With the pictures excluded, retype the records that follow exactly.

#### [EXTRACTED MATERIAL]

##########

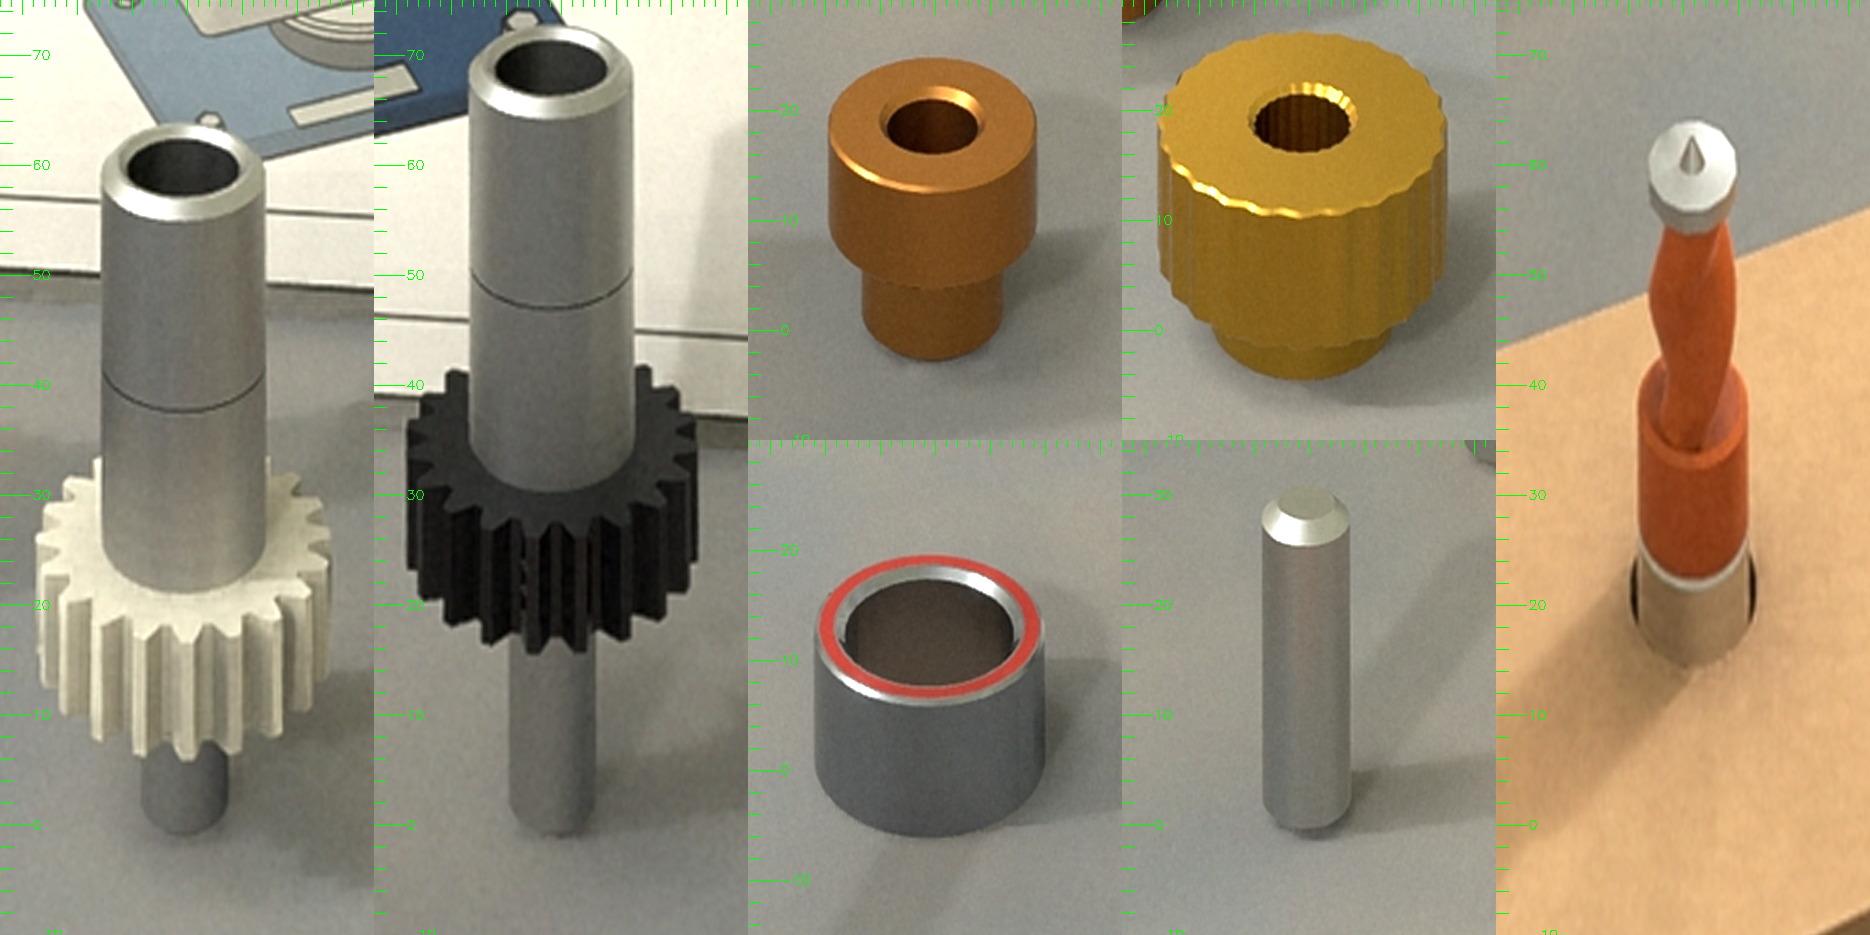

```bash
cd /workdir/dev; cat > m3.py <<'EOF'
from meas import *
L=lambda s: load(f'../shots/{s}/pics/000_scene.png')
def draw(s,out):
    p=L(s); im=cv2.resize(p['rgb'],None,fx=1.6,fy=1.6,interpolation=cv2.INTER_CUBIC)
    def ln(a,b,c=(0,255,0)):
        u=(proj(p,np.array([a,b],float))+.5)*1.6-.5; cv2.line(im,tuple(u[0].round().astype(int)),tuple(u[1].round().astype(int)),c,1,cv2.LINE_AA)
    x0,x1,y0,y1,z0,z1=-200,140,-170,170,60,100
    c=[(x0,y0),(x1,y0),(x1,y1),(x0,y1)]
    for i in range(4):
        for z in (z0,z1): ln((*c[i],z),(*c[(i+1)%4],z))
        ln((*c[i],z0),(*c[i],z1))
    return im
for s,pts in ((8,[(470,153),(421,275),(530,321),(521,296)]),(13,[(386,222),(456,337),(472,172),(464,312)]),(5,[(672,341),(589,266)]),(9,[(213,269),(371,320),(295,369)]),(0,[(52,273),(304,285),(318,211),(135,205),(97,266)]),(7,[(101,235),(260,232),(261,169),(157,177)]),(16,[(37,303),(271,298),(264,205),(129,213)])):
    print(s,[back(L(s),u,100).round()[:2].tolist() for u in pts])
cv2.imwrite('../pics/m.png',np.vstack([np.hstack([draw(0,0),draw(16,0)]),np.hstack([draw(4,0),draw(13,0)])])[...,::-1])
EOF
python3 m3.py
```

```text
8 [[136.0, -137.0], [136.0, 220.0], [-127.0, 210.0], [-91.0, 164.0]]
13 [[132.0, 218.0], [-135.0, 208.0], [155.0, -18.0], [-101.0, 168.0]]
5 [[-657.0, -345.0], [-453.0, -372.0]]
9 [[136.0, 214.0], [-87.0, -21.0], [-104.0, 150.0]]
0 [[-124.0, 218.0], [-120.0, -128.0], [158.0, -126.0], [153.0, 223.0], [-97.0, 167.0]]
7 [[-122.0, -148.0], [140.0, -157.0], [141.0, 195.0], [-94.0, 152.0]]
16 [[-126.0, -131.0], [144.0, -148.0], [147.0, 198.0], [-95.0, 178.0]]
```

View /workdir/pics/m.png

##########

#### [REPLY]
```bash
cd /workdir/dev; cat > m3.py <<'EOF'
from meas import *
L=lambda s: load(f'../shots/{s}/pics/000_scene.png')
def draw(s,out):
    p=L(s); im=cv2.resize(p['rgb'],None,fx=1.6,fy=1.6,interpolation=cv2.INTER_CUBIC)
    def ln(a,b,c=(0,255,0)):
        u=(proj(p,np.array([a,b],float))+.5)*1.6-.5; cv2.line(im,tuple(u[0].round().astype(int)),tuple(u[1].round().astype(int)),c,1,cv2.LINE_AA)
    x0,x1,y0,y1,z0,z1=-200,140,-170,170,60,100
    c=[(x0,y0),(x1,y0),(x1,y1),(x0,y1)]
    for i in range(4):
        for z in (z0,z1): ln((*c[i],z),(*c[(i+1)%4],z))
        ln((*c[i],z0),(*c[i],z1))
    return im
for s,pts in ((8,[(470,153),(421,275),(530,321),(521,296)]),(13,[(386,222),(456,337),(472,172),(464,312)]),(5,[(672,341),(589,266)]),(9,[(213,269),(371,320),(295,369)]),(0,[(52,273),(304,285),(318,211),(135,205),(97,266)]),(7,[(101,235),(260,232),(261,169),(157,177)]),(16,[(37,303),(271,298),(264,205),(129,213)])):
    print(s,[back(L(s),u,100).round()[:2].tolist() for u in pts])
cv2.imwrite('../pics/m.png',np.vstack([np.hstack([draw(0,0),draw(16,0)]),np.hstack([draw(4,0),draw(13,0)])])[...,::-1])
EOF
python3 m3.py
```

```text
8 [[136.0, -137.0], [136.0, 220.0], [-127.0, 210.0], [-91.0, 164.0]]
13 [[132.0, 218.0], [-135.0, 208.0], [155.0, -18.0], [-101.0, 168.0]]
5 [[-657.0, -345.0], [-453.0, -372.0]]
9 [[136.0, 214.0], [-87.0, -21.0], [-104.0, 150.0]]
0 [[-124.0, 218.0], [-120.0, -128.0], [158.0, -126.0], [153.0, 223.0], [-97.0, 167.0]]
7 [[-122.0, -148.0], [140.0, -157.0], [141.0, 195.0], [-94.0, 152.0]]
16 [[-126.0, -131.0], [144.0, -148.0], [147.0, 198.0], [-95.0, 178.0]]
```

View /workdir/pics/m.png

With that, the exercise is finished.